Delhivery losing its grip in grey market after poor subscription figures

New Delhi: After the conclusion of the initial public offering (IPO) of Delhivery, the new age company is suffering the wrath of muted market sentiments, poor financials and low response from the investors.

In the grey market, the company is commanding a discount of Rs 5 over the issue price of Rs 462-487 per share, signalling a disappointing listing.

Even the market experts are not gung ho over the counter. They said that till the last day, the successful sailing through of the issue was under the screener. Rich valuations and a rout in startup stocks have added to the woes.

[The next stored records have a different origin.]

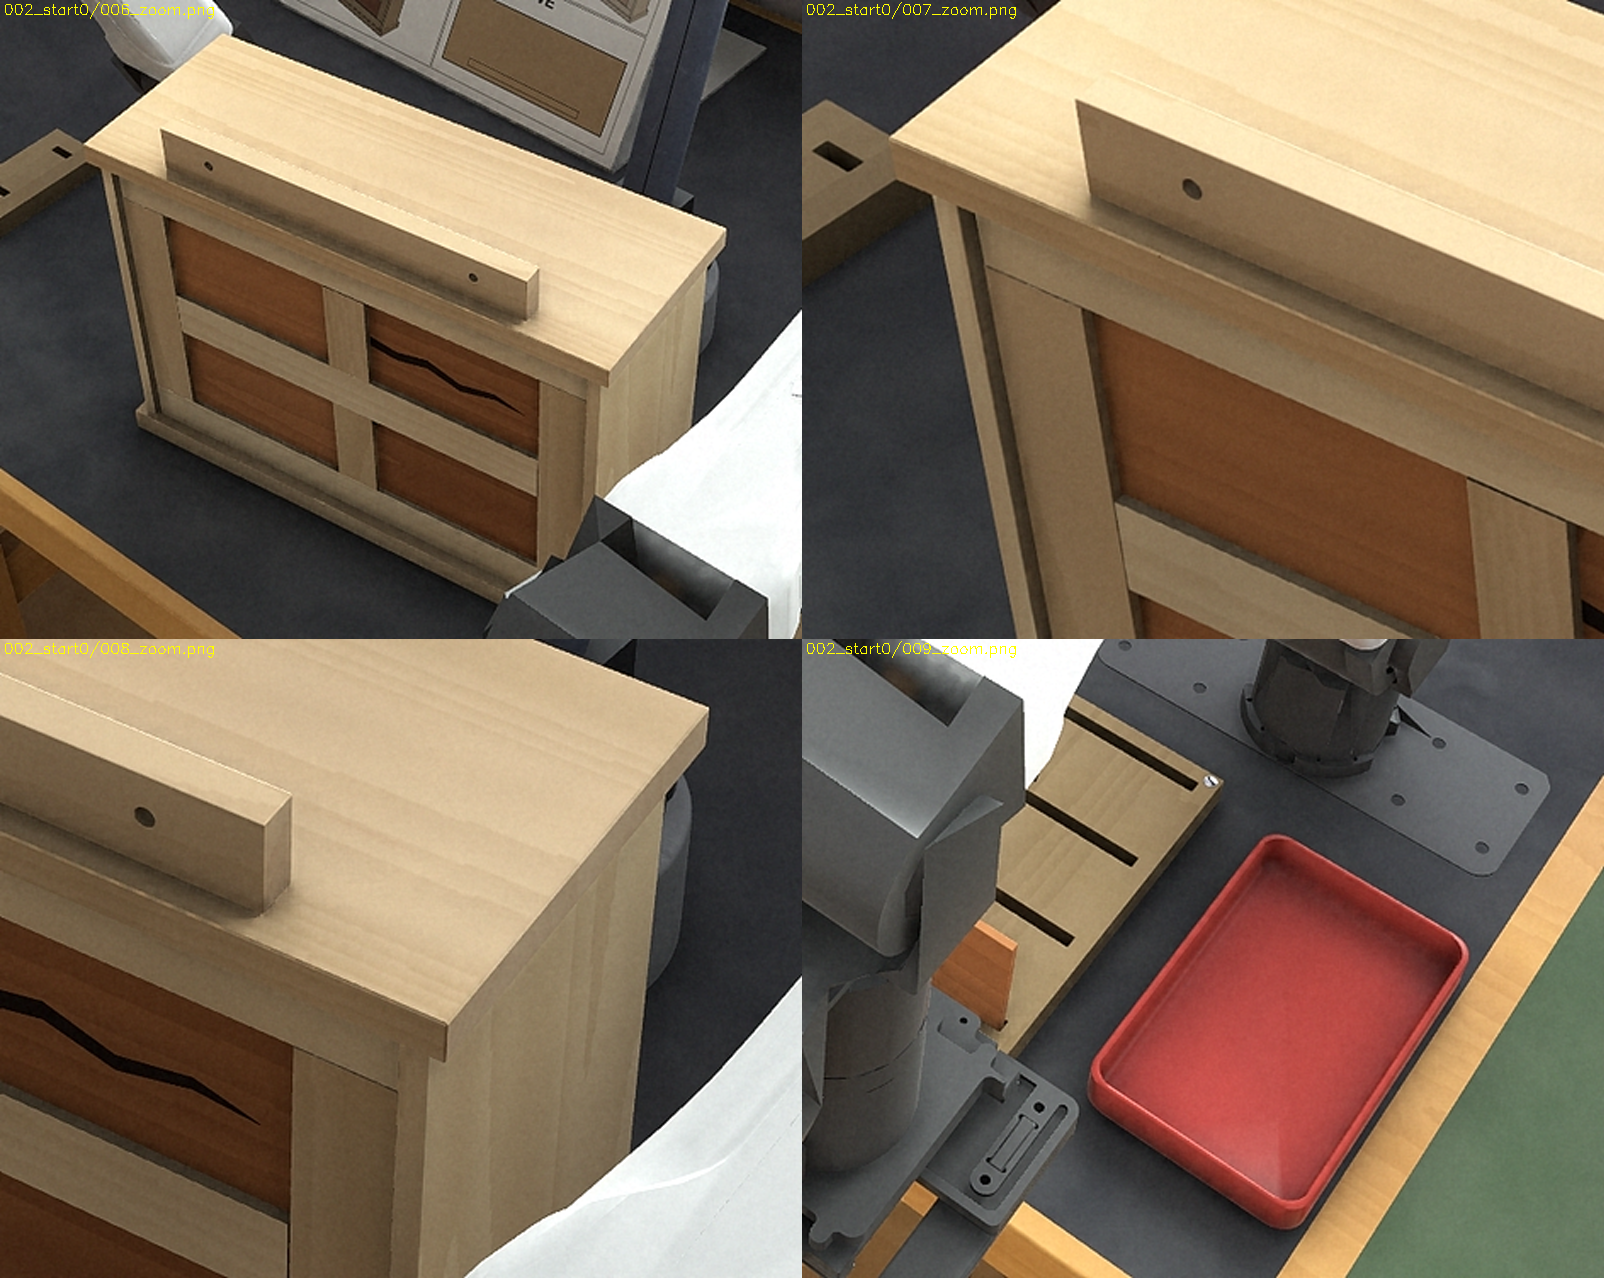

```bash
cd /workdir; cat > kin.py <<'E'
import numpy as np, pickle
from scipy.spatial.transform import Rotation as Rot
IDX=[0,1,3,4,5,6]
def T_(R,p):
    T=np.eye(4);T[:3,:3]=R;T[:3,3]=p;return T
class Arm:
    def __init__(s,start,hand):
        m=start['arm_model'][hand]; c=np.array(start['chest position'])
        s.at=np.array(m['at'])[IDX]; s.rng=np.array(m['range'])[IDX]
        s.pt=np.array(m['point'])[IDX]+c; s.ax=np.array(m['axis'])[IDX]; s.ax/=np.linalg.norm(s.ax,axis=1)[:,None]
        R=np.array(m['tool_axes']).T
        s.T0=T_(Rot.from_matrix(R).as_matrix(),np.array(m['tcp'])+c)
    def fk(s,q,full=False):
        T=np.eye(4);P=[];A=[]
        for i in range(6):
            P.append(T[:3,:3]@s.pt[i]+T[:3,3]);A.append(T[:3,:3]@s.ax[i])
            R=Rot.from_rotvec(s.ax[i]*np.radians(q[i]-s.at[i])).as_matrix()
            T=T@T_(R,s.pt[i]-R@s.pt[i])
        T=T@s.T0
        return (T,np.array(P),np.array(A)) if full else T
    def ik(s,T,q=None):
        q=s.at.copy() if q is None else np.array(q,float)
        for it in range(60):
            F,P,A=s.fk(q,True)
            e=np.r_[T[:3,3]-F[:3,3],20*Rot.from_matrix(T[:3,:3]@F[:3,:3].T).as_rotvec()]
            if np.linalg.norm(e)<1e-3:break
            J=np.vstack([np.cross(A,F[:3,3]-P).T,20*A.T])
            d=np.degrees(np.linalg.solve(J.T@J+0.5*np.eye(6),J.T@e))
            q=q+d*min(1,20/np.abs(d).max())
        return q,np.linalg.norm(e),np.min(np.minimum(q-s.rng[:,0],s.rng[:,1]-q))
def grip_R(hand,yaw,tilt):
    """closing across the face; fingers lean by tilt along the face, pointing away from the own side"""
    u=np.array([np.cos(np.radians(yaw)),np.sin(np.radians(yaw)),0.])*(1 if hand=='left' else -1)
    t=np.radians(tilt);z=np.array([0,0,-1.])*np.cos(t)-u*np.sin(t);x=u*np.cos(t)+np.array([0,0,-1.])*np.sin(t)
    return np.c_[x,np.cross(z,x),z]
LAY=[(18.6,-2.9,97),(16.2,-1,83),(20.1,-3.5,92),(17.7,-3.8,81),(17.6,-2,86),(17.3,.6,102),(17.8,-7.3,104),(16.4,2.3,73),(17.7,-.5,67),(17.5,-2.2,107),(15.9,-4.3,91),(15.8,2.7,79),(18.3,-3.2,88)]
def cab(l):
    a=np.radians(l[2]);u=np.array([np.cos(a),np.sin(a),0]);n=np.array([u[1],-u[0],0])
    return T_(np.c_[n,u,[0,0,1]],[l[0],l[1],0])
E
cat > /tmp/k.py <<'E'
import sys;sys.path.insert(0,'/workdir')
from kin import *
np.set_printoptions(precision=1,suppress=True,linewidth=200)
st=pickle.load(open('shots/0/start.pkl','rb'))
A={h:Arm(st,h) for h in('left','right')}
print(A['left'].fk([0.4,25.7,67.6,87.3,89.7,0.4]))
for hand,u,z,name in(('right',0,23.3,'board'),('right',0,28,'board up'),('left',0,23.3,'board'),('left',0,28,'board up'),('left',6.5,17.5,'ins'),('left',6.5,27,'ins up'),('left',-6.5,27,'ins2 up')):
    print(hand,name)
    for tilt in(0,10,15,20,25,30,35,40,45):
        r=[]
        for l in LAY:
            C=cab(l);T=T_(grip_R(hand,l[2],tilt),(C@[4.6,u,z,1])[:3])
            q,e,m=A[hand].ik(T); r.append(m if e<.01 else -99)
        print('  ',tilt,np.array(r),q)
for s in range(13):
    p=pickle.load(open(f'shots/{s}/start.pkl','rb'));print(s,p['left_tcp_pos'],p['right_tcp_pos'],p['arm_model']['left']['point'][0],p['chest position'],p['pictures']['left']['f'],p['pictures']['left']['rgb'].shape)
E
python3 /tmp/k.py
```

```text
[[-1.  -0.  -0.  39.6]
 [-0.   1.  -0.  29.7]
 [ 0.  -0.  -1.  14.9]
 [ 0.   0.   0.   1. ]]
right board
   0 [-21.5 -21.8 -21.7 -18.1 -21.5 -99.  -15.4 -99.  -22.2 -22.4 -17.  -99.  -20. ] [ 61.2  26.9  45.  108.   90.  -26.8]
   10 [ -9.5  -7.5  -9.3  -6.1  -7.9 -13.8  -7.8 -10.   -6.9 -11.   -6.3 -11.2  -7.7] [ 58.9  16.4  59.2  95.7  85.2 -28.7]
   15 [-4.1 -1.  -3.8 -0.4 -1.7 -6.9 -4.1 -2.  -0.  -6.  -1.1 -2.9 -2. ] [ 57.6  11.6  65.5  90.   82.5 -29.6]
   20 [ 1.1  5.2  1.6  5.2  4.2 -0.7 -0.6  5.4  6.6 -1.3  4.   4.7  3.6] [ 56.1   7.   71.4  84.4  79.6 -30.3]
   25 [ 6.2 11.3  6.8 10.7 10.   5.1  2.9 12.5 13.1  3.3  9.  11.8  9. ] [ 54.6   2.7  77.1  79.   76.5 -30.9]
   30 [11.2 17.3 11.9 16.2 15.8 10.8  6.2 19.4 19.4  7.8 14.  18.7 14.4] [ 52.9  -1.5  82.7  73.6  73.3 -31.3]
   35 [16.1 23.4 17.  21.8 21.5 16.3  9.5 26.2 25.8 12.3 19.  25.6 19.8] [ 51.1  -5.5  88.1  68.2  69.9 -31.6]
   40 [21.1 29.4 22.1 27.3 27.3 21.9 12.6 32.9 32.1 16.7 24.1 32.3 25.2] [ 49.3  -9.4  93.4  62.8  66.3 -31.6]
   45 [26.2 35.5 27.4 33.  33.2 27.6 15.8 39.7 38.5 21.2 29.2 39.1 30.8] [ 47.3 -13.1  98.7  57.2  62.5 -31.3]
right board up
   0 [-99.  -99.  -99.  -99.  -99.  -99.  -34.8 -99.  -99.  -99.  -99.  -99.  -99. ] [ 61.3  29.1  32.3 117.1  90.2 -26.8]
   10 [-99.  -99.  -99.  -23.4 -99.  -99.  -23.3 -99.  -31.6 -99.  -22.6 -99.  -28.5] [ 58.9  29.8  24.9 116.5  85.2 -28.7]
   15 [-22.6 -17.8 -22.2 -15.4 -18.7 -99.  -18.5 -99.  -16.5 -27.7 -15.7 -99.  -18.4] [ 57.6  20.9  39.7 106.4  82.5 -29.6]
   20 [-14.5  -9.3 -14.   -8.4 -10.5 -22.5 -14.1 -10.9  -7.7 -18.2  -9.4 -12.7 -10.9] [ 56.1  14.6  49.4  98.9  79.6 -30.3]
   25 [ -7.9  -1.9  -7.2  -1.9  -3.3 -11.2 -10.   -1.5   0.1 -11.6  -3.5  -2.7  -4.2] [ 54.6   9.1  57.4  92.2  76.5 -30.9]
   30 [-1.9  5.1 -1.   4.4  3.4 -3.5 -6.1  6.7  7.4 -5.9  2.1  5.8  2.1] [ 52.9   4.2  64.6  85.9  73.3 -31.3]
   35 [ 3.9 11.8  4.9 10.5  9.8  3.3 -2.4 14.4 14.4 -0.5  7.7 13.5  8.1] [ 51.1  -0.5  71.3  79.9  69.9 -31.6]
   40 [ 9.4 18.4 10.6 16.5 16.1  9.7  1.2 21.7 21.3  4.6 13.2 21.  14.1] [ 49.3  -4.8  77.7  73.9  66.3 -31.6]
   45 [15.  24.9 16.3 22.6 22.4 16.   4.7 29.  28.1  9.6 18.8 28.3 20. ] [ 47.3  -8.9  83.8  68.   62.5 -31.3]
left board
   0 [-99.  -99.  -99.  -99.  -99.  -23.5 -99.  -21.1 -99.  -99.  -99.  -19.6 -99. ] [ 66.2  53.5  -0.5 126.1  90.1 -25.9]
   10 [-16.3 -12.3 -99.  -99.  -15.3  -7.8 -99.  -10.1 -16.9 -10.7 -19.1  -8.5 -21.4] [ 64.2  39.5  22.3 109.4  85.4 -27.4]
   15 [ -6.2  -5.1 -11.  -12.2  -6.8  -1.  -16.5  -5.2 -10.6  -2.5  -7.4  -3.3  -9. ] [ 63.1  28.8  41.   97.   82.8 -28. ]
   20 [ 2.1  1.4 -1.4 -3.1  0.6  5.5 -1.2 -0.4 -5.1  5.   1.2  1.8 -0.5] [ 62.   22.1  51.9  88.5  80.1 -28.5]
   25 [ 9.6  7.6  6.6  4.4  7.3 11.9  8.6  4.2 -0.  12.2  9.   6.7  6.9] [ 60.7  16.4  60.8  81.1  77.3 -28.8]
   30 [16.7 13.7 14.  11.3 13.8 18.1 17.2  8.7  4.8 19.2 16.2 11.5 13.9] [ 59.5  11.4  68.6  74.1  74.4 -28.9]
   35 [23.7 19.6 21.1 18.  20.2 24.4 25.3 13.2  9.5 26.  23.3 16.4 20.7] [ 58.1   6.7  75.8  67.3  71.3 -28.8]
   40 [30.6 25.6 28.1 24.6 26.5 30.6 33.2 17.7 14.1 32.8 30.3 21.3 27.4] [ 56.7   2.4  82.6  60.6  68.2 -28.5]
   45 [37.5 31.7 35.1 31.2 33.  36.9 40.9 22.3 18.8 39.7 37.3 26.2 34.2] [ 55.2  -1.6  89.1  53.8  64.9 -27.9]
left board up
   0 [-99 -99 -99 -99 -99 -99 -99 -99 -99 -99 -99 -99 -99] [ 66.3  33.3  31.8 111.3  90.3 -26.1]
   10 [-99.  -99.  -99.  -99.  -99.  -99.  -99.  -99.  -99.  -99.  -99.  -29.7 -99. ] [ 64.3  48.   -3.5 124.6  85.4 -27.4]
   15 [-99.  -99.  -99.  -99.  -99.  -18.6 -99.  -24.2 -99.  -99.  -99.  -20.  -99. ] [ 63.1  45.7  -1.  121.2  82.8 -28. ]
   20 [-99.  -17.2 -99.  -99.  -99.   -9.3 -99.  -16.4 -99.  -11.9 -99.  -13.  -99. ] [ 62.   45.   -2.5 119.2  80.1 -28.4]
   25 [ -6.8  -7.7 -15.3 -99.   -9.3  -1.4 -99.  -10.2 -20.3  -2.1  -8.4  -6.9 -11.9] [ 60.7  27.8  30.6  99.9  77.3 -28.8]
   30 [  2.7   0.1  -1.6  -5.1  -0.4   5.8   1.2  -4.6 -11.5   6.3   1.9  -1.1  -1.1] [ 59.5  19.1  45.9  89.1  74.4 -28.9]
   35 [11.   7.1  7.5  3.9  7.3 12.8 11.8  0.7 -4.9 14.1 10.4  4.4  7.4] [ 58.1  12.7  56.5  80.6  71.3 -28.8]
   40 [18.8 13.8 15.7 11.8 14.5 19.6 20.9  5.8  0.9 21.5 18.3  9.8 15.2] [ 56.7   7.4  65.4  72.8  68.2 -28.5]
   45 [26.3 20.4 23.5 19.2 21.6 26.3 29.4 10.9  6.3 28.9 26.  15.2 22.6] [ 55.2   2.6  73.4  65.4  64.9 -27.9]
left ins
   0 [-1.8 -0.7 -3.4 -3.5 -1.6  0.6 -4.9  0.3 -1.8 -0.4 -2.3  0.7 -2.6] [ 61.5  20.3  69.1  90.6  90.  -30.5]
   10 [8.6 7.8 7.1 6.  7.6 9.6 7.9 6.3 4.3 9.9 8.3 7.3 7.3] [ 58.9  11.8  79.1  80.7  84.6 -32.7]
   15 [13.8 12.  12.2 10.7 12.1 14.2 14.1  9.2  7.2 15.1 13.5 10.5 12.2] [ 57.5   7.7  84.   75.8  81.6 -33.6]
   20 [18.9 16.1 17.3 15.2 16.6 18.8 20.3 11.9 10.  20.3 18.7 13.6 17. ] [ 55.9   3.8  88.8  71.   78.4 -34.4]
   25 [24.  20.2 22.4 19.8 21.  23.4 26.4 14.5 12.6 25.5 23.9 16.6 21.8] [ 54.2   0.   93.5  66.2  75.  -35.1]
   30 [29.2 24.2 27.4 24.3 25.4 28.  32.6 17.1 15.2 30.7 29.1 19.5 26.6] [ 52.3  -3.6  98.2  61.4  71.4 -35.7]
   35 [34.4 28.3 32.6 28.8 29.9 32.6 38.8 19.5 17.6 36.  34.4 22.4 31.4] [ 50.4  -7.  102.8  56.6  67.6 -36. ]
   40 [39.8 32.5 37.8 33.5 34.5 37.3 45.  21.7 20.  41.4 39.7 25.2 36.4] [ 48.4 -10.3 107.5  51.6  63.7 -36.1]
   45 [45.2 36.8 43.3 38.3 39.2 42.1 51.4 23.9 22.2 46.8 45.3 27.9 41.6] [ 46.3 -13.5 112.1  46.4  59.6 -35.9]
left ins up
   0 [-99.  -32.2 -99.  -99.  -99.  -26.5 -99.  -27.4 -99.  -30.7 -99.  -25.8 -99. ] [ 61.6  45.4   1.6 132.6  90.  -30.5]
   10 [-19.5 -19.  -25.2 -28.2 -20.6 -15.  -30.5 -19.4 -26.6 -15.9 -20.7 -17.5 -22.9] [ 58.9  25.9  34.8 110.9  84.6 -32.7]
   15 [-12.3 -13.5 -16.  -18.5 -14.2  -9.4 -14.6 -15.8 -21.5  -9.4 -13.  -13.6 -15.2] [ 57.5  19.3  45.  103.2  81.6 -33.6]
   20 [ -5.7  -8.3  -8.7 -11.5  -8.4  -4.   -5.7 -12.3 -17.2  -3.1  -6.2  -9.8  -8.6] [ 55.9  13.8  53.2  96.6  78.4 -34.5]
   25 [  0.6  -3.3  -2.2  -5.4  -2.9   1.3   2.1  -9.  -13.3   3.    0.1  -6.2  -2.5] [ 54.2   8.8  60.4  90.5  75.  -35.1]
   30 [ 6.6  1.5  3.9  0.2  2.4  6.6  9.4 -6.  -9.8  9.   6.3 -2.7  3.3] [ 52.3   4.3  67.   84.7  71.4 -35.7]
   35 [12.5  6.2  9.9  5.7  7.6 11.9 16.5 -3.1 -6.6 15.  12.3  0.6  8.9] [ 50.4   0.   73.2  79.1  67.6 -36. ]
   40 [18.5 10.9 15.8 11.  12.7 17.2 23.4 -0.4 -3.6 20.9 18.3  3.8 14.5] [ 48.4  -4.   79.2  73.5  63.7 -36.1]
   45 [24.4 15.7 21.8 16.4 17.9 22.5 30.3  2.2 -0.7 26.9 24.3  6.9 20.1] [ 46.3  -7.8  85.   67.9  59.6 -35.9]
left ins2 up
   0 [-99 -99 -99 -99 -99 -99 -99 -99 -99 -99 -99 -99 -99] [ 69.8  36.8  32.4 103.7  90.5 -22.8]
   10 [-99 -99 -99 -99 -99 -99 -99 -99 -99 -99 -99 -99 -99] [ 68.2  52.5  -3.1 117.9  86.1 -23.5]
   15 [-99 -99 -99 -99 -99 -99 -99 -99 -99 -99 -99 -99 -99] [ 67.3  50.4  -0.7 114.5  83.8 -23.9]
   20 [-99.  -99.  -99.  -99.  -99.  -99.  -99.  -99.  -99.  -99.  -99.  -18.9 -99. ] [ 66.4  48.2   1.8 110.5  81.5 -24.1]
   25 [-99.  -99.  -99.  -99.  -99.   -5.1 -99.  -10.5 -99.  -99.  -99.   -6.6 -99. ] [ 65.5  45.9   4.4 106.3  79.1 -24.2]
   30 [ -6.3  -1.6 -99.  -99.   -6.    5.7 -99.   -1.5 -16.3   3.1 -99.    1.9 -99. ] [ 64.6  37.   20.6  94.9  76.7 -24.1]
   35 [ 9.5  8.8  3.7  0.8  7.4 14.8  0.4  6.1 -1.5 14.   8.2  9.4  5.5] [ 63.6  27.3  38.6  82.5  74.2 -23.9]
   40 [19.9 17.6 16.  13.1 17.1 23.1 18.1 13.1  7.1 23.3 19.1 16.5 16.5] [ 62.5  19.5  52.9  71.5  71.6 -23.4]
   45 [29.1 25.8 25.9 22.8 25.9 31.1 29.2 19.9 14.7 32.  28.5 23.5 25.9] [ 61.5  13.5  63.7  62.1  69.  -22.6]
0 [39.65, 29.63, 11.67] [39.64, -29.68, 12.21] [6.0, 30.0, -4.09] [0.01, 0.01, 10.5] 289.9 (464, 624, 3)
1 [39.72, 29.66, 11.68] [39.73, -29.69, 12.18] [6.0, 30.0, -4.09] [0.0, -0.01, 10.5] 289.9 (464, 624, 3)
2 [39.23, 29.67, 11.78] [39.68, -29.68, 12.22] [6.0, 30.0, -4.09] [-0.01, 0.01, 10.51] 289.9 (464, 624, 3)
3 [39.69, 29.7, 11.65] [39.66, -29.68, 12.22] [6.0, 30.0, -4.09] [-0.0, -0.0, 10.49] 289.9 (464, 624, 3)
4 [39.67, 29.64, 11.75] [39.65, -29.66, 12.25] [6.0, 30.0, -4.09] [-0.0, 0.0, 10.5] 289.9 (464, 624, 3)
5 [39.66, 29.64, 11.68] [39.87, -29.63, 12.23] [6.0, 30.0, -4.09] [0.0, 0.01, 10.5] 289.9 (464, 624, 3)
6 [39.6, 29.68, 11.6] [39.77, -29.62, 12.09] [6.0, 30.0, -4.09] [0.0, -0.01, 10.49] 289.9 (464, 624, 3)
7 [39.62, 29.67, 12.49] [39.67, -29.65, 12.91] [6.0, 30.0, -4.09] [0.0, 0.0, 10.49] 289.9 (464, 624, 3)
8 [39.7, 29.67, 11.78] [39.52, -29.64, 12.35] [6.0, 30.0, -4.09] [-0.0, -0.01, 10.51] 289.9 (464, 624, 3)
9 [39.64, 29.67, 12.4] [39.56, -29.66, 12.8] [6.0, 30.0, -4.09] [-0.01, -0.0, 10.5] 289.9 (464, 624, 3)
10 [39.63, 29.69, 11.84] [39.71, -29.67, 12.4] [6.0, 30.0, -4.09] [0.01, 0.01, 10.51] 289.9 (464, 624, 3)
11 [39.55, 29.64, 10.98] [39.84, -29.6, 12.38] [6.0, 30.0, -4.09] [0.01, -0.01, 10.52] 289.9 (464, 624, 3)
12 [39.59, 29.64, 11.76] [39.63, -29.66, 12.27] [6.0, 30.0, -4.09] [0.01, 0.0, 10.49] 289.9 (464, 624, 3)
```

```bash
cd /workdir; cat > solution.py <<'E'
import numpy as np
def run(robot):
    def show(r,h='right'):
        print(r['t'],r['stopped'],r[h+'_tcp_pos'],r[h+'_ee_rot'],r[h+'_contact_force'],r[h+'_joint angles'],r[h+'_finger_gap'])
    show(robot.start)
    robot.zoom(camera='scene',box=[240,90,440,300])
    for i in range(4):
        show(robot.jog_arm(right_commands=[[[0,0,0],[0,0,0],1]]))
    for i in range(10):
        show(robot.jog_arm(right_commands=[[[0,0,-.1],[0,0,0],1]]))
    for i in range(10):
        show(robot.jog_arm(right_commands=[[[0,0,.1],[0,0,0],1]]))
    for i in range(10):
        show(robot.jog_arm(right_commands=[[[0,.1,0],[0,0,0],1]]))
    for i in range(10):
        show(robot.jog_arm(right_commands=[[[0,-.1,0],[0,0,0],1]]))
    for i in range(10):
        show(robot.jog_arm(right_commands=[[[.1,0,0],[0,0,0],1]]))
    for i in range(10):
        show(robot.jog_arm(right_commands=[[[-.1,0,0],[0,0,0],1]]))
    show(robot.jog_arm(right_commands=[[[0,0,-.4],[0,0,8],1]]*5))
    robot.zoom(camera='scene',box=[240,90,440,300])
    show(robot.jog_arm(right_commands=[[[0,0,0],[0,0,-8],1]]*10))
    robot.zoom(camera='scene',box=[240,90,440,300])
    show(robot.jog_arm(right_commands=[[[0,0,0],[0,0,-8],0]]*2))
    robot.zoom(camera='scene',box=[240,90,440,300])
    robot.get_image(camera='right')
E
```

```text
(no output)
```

Yash Gupta, Equity Research Analyst, Angel One, said Delhivery received a weak response from retail investors, whereas the QIB investors came forward for its rescue on the final day of the bidding and made it a success.

“If we look at the grey market premium, Delhivery is trading in negative and one can expect a soft listing from it, ” he added.

“We had given a neutral rating to the IPO looking at the expensive valuations.”

The Rs 5,235 crore IPO of Delhivery was open for subscription during May 11-13. The company sold shares in a price band of Rs 462-487 apiece and a lot size of 30 shares.

The IPO received a mixed response from the investors as the issue was overall subscribed 1.63 times, thanks to 2.66 times subscription by institutional bidders.

However, investors of other categories kept off the bidding process. The quota for HNI investors was subscribed only 30 per cent, whereas the retail portion was booked only 57 per cent. Even employees bid for 27 per cent of their allocations.

According to experts tracking the subscription figures, Delhivery’s IPO is feeling the heat of sour sentiments of the current market amid the rising mercury.

Atanuu Agarrwal, Co-founder, Upside AI, said that individual investors seem to be spooked by the high inflation numbers and markets are collapsing over the last couple of weeks.

“Underperformance of global tech stocks and tech IPOs in India with curbs on HNI IPO funding were all headwinds,” he added. “Low subscription on the portion reserved for employees would be particularly disappointing for the Company – betrays a lack of confidence in the issue.”